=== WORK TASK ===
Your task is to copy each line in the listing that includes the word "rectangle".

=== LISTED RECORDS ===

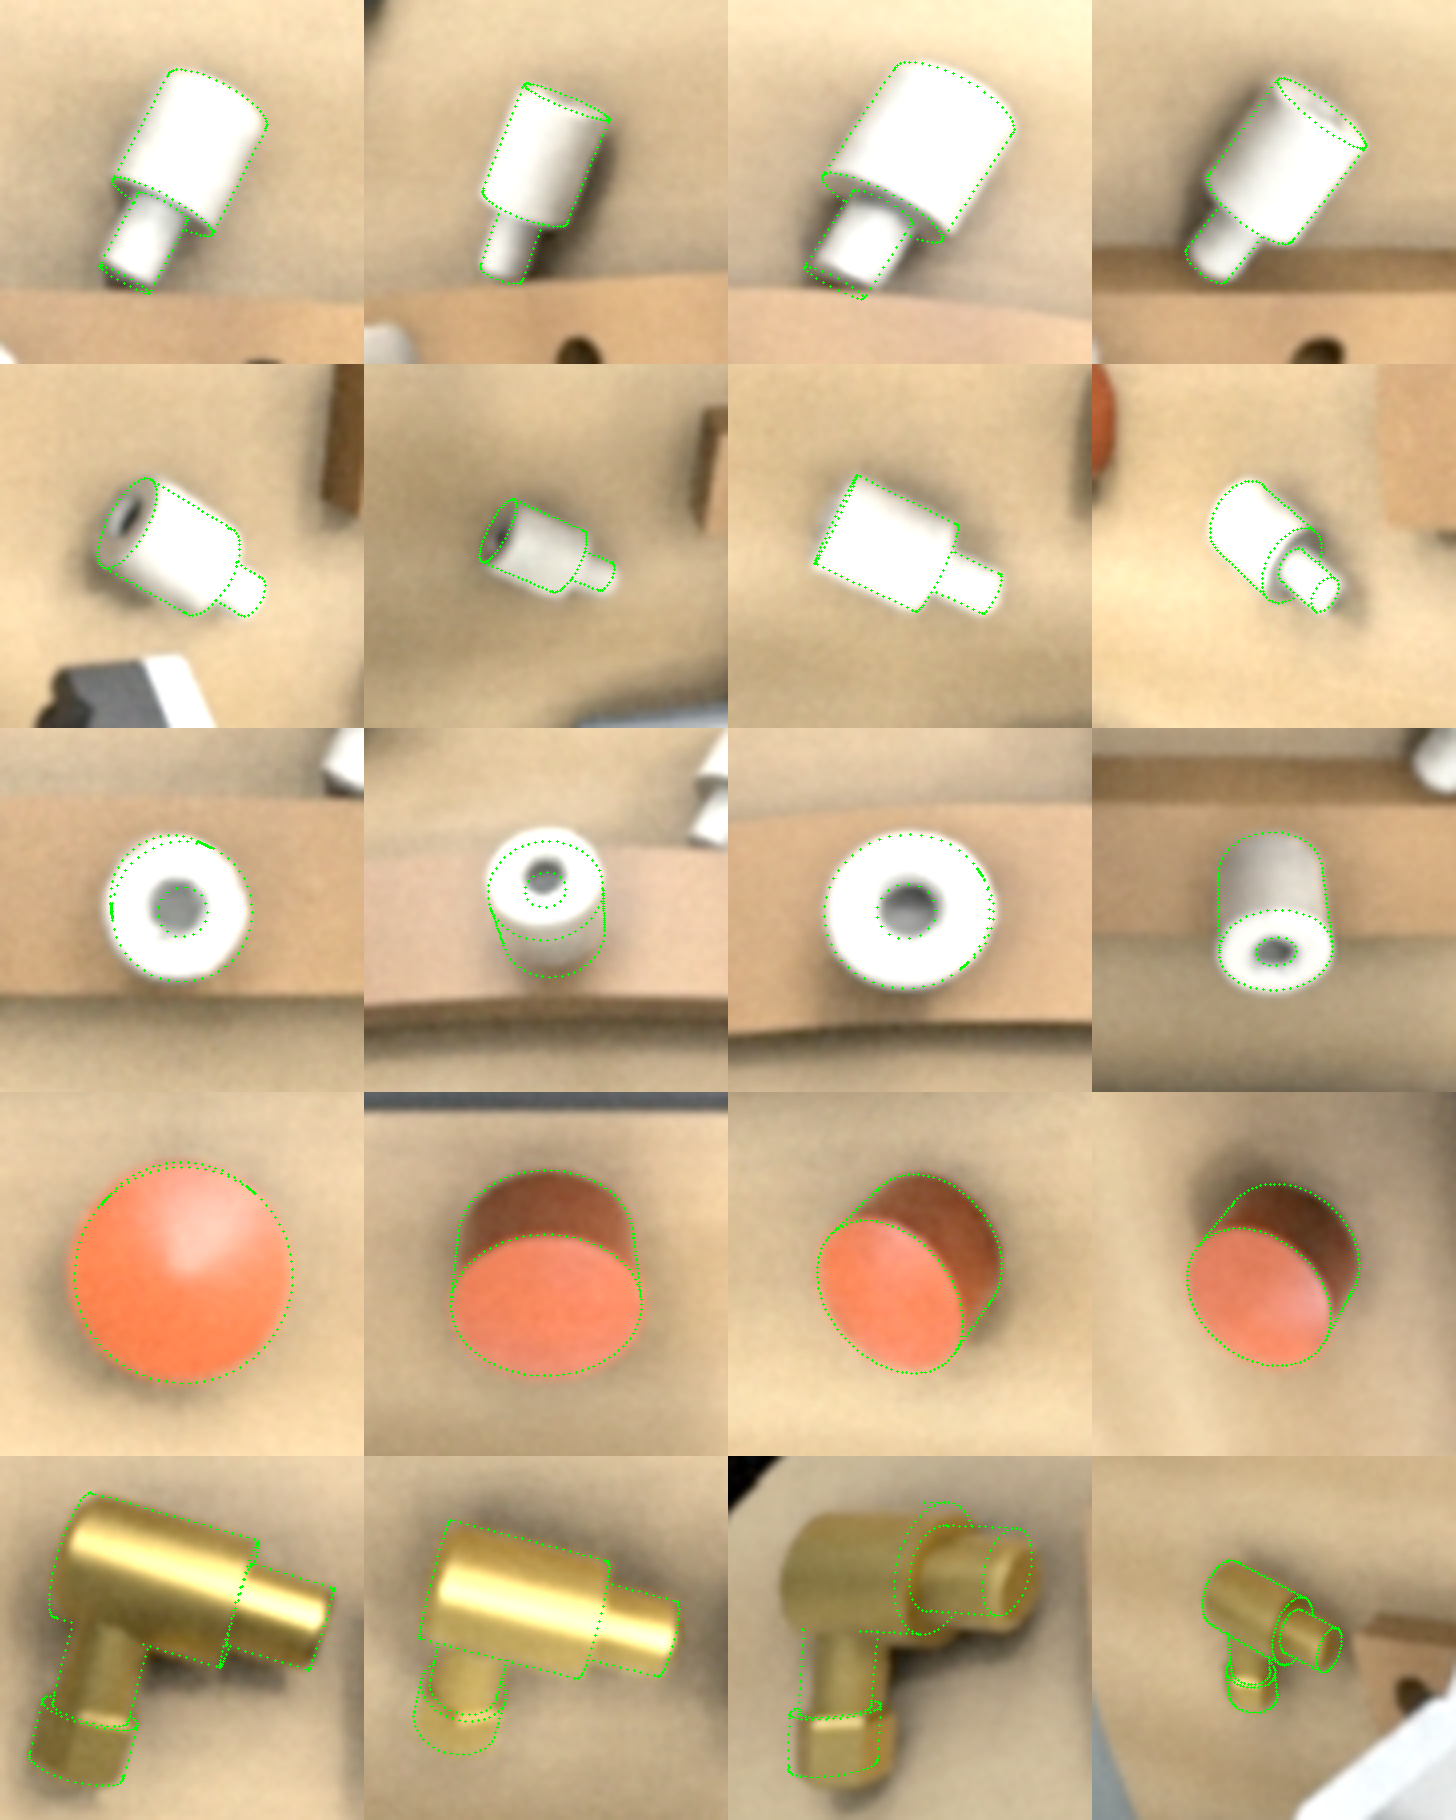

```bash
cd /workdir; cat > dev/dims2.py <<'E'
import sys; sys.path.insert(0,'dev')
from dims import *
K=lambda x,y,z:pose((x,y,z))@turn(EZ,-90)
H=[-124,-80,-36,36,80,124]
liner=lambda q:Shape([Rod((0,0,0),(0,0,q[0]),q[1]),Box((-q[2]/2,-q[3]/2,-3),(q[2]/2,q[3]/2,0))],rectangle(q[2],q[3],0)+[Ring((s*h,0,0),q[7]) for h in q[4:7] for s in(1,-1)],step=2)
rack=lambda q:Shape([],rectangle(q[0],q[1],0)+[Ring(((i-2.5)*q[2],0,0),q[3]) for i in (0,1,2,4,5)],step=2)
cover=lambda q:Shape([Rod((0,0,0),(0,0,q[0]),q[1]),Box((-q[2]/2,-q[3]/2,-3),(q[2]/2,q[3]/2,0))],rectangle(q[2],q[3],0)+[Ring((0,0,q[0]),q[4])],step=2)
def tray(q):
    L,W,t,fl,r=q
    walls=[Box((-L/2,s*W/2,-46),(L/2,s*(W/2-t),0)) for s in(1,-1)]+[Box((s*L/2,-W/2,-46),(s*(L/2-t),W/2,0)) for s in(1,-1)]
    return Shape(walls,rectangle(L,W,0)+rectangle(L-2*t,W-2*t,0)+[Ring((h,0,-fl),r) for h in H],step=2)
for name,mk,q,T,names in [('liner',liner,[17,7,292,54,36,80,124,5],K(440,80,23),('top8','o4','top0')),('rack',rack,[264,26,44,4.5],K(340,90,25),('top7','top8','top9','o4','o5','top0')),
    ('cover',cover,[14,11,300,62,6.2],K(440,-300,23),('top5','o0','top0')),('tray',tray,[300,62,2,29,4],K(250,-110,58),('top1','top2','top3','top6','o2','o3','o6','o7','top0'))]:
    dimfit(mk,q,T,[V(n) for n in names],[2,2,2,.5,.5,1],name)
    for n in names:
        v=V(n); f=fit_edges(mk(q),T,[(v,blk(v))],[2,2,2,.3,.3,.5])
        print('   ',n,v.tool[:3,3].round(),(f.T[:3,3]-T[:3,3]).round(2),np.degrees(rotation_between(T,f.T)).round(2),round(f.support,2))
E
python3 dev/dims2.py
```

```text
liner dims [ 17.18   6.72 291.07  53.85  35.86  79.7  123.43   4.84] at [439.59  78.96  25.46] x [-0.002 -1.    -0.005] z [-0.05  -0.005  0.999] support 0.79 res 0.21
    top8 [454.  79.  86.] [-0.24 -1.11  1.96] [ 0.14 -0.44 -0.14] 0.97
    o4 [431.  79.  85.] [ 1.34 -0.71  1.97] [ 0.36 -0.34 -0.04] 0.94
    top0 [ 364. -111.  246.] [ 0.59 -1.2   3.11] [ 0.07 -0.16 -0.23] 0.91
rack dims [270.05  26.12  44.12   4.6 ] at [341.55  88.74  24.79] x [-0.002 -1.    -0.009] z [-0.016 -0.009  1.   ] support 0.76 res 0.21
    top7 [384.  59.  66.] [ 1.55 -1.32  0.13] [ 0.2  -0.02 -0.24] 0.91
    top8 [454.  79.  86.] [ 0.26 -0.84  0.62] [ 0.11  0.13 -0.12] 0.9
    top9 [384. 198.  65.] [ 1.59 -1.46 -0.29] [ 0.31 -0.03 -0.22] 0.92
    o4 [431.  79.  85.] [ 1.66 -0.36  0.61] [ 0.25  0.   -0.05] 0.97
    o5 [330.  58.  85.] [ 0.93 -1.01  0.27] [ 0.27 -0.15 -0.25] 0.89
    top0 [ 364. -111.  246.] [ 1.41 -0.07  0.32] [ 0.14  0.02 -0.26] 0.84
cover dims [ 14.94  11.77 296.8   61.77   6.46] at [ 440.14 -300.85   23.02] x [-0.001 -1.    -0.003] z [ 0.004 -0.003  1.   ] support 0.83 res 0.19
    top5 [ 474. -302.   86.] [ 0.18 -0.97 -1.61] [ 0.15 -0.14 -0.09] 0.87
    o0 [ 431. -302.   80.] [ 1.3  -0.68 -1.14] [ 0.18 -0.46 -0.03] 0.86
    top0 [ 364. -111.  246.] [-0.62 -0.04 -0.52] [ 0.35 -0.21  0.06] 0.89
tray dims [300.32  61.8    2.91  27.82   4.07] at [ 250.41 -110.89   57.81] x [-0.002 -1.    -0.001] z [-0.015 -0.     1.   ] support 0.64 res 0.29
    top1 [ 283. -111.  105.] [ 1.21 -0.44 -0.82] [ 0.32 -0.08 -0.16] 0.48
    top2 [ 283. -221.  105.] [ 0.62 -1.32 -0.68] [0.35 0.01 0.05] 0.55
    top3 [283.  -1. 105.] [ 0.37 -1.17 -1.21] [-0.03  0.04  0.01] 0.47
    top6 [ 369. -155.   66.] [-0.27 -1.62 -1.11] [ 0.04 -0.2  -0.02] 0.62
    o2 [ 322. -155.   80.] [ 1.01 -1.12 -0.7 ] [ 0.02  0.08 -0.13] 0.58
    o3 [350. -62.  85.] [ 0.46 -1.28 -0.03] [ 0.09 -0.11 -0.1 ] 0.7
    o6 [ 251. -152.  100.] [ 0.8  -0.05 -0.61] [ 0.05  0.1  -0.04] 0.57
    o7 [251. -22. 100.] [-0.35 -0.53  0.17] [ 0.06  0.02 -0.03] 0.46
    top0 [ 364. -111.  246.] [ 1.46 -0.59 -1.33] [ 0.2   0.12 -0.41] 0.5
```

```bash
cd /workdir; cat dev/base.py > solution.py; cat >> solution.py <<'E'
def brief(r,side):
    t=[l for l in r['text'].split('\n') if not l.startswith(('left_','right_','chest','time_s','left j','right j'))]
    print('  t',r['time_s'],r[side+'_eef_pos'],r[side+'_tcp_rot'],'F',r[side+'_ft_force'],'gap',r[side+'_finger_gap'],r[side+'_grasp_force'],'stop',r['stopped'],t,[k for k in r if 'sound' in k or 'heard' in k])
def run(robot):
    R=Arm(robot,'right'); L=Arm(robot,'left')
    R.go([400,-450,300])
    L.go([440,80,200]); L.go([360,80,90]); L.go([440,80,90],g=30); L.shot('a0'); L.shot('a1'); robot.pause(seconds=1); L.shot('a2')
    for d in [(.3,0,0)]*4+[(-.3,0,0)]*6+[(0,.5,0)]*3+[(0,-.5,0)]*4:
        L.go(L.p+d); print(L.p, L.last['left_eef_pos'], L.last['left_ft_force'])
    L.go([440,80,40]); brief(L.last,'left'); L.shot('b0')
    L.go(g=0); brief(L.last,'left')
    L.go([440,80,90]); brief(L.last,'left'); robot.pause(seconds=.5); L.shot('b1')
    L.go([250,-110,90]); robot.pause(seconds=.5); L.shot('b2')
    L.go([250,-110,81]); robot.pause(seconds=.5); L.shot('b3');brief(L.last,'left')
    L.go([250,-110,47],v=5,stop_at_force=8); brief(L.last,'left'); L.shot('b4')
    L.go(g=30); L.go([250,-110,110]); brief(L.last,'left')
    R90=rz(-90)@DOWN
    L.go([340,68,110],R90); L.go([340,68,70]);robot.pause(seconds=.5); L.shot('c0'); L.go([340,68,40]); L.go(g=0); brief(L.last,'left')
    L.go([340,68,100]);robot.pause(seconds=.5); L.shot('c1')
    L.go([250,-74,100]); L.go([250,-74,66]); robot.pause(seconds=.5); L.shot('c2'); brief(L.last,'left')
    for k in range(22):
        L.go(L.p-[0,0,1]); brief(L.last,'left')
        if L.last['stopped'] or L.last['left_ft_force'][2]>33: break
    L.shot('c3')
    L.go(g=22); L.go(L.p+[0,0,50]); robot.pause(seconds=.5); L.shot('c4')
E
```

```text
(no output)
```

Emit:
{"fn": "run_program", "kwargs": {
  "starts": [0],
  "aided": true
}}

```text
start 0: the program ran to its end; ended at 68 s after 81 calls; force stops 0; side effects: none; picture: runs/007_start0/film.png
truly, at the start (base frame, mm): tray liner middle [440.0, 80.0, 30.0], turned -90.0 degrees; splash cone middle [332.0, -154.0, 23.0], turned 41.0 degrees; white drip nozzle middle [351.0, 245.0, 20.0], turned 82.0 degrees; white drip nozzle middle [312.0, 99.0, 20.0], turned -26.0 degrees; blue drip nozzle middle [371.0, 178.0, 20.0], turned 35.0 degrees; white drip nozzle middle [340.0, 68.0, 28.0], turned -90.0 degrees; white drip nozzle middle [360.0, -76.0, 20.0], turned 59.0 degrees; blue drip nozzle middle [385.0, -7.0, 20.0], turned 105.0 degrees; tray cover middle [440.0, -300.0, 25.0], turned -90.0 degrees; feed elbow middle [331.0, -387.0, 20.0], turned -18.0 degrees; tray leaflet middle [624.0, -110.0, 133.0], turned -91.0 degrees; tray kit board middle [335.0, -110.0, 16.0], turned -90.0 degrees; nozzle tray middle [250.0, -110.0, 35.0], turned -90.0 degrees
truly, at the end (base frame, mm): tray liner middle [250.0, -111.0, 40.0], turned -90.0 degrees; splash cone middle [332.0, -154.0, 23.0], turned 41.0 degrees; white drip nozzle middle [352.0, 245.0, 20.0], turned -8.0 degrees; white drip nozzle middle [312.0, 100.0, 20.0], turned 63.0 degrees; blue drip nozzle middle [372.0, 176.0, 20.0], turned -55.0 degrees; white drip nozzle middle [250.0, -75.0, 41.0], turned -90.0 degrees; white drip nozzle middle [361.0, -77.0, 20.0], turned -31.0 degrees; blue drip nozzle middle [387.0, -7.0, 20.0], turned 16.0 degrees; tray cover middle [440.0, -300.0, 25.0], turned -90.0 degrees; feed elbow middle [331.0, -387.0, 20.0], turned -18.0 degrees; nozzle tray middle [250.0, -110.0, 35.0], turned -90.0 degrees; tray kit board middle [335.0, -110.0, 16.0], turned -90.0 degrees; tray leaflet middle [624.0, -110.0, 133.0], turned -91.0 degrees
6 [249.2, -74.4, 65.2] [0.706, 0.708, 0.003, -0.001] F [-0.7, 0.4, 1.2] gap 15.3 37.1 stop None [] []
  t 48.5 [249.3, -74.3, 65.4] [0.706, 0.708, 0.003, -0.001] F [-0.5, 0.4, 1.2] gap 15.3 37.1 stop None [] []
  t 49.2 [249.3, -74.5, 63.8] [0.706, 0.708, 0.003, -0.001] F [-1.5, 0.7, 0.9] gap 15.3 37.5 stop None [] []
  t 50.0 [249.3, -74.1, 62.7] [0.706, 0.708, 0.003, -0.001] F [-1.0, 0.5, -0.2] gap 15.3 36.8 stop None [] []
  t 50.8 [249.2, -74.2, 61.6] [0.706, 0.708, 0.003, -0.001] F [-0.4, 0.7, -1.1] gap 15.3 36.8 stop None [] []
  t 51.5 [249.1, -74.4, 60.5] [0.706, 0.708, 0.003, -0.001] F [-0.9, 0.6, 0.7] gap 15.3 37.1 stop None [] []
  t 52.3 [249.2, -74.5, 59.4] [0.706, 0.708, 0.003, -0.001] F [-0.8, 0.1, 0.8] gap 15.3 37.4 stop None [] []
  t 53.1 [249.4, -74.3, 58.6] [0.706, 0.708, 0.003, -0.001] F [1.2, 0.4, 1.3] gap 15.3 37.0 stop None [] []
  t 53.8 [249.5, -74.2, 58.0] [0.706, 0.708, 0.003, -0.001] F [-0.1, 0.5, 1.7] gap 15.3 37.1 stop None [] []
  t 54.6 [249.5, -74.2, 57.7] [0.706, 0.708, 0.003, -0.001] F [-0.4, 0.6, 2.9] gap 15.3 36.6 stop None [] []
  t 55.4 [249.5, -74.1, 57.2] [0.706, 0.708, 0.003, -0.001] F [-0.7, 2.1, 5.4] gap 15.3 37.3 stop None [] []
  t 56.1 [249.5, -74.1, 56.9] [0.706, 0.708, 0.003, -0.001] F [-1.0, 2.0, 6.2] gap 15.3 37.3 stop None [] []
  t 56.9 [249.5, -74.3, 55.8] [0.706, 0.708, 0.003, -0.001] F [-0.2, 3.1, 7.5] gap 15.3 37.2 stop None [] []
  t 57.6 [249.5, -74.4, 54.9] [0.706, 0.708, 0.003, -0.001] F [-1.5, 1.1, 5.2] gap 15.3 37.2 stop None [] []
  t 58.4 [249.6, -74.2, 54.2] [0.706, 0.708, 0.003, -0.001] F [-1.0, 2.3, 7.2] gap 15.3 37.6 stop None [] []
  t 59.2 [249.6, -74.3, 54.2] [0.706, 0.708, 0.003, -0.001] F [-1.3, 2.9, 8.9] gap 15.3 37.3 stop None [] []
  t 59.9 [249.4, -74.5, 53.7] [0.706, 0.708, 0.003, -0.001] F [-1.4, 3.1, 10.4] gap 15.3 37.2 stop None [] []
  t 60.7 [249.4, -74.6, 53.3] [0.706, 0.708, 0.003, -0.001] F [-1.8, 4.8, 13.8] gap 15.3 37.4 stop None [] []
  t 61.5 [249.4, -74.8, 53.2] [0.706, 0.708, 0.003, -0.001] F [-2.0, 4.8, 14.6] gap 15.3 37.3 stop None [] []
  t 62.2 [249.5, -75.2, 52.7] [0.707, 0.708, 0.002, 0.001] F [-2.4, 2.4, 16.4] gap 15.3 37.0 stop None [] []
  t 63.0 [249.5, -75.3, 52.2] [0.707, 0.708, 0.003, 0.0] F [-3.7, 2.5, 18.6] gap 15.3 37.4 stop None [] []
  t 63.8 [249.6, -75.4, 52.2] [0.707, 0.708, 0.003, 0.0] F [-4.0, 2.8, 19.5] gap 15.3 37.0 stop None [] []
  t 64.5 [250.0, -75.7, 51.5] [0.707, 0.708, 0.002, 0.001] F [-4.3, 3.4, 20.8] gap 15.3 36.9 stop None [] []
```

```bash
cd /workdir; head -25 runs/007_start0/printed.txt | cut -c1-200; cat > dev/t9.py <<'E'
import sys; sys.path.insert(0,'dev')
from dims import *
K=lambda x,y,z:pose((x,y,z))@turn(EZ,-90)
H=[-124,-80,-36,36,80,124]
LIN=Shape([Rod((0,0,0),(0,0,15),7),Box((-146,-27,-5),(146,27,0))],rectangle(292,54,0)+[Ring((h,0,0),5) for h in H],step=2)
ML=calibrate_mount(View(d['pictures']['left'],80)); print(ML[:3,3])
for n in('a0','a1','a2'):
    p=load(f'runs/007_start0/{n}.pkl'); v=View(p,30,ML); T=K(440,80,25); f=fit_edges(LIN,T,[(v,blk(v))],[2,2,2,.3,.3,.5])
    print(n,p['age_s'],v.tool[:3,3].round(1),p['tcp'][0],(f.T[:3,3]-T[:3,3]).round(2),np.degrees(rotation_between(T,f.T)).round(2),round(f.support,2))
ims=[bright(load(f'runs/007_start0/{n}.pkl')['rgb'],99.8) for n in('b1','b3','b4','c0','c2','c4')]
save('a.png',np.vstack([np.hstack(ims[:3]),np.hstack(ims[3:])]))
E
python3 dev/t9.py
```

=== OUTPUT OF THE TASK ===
liner=lambda q:Shape([Rod((0,0,0),(0,0,q[0]),q[1]),Box((-q[2]/2,-q[3]/2,-3),(q[2]/2,q[3]/2,0))],rectangle(q[2],q[3],0)+[Ring((s*h,0,0),q[7]) for h in q[4:7] for s in(1,-1)],step=2)
rack=lambda q:Shape([],rectangle(q[0],q[1],0)+[Ring(((i-2.5)*q[2],0,0),q[3]) for i in (0,1,2,4,5)],step=2)
cover=lambda q:Shape([Rod((0,0,0),(0,0,q[0]),q[1]),Box((-q[2]/2,-q[3]/2,-3),(q[2]/2,q[3]/2,0))],rectangle(q[2],q[3],0)+[Ring((0,0,q[0]),q[4])],step=2)
    return Shape(walls,rectangle(L,W,0)+rectangle(L-2*t,W-2*t,0)+[Ring((h,0,-fl),r) for h in H],step=2)
LIN=Shape([Rod((0,0,0),(0,0,15),7),Box((-146,-27,-5),(146,27,0))],rectangle(292,54,0)+[Ring((h,0,0),5) for h in H],step=2)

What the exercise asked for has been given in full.